God gave man a test of obedience, one negative law, one "you shall not." Man failed this test. In the process he declared himself independent of God as the source of life, and set himself up as a self-contained god apart from the relationship that would keep him alive. I think of the old sponge divers who wore heavy suits and helmets attached by a hose to an air pump on the surface. The fall of man is as if a diver decided to be independent, cut his hose, and wander off on his own.

There were consequences of this disobedience. First, there was banishment from the presence of God, and resentment and distrust of God by man. After all, the fall occurred because Satan questioned God's goodness and motives for creating man to begin with. Second, the whole of Adam's descendents fell into rebellion with him. Theologians call this "federalism"--the idea that the leader of a group represents it, and his destiny is its destiny.
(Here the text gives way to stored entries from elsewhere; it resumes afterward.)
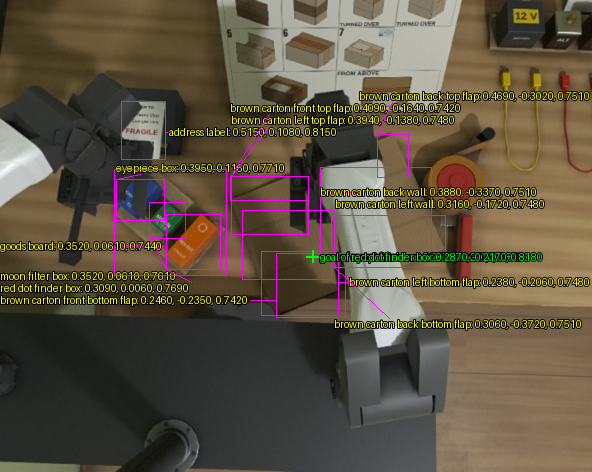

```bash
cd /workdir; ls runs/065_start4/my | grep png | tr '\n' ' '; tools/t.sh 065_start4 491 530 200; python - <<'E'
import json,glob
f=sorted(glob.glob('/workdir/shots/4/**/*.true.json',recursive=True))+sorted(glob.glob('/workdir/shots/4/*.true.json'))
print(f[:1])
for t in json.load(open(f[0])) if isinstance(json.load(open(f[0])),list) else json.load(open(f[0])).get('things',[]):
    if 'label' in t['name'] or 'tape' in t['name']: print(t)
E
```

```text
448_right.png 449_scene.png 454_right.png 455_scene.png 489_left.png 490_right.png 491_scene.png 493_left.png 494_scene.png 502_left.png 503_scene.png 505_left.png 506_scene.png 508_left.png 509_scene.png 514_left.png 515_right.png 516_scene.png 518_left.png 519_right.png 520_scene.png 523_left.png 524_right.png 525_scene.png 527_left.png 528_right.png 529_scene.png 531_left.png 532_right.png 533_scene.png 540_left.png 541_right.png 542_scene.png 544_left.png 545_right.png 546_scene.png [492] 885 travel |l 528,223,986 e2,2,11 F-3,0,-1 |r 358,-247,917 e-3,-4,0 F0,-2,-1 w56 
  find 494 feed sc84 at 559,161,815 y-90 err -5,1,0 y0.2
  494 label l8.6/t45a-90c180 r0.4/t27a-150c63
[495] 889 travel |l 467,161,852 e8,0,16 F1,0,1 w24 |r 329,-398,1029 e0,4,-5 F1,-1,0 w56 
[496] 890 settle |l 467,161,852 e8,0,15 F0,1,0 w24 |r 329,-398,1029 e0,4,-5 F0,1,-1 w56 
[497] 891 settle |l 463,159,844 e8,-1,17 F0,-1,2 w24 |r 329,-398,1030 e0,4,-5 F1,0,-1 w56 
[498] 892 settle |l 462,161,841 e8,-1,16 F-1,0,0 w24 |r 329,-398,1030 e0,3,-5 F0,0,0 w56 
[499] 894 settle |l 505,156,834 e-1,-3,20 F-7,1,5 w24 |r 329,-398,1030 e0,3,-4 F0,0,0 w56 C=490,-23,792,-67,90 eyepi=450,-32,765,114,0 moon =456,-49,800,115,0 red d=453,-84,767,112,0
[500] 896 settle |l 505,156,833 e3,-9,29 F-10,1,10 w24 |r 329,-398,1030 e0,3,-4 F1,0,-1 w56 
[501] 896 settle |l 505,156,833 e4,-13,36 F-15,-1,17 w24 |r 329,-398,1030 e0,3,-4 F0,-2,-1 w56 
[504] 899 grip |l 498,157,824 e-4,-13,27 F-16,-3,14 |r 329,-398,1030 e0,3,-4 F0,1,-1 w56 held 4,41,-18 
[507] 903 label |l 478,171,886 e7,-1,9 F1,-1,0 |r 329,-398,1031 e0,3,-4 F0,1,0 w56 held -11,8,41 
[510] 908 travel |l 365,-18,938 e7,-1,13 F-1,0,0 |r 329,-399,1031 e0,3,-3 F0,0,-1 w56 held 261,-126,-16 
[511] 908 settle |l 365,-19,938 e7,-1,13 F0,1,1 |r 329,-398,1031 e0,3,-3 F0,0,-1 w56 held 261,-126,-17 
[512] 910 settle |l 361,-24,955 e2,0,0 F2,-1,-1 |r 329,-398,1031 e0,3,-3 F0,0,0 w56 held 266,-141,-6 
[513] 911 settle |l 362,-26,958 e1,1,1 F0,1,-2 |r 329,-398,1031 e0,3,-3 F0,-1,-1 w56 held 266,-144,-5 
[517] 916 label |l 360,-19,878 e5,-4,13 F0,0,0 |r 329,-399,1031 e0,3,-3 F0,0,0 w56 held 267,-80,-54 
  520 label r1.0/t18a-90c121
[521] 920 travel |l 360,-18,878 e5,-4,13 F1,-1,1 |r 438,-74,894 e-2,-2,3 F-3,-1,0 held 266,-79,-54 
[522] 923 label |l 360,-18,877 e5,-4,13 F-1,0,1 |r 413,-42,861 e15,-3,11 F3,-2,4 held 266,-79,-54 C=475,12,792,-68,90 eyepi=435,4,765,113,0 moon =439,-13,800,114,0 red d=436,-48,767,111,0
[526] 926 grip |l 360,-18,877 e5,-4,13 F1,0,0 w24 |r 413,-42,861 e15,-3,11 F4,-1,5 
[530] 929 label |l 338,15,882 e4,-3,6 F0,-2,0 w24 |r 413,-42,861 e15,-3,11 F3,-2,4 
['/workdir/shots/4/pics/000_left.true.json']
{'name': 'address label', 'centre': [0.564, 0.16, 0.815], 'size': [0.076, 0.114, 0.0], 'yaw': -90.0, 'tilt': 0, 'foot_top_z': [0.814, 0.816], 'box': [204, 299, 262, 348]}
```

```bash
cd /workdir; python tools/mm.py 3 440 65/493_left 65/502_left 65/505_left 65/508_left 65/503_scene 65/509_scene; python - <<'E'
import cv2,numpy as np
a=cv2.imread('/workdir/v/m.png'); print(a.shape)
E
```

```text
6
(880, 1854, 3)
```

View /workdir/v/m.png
We don't like this theory because we value independence far more than God does. Remember that federalism works in a positive way too: Christ represents a new race, and that race is declared righteous because their Head is.

The third consequence is what I call "primary" sin. That is the innate selfishness and rebellion against outside authority (especially God's) that is in all of us. Theologians call it "original sin." It is the opposite of love for God, it does not desire to see His beauty, and does not hold obedience as a joy, but a burden. It desires the small dark places of the heart rather than the light of perfect love and truth.

The Fourth is "secondary" sin--all the fruits of selfishness, hatred, bitterness, abuse, and perversion that leads to war, destruction of innocence, prisons, laws, and probation offices. It also includes religious sins: pride, self-righteousness, the inability to see another point of view, sectarianism, judgmental arrogance, and a critical spirit.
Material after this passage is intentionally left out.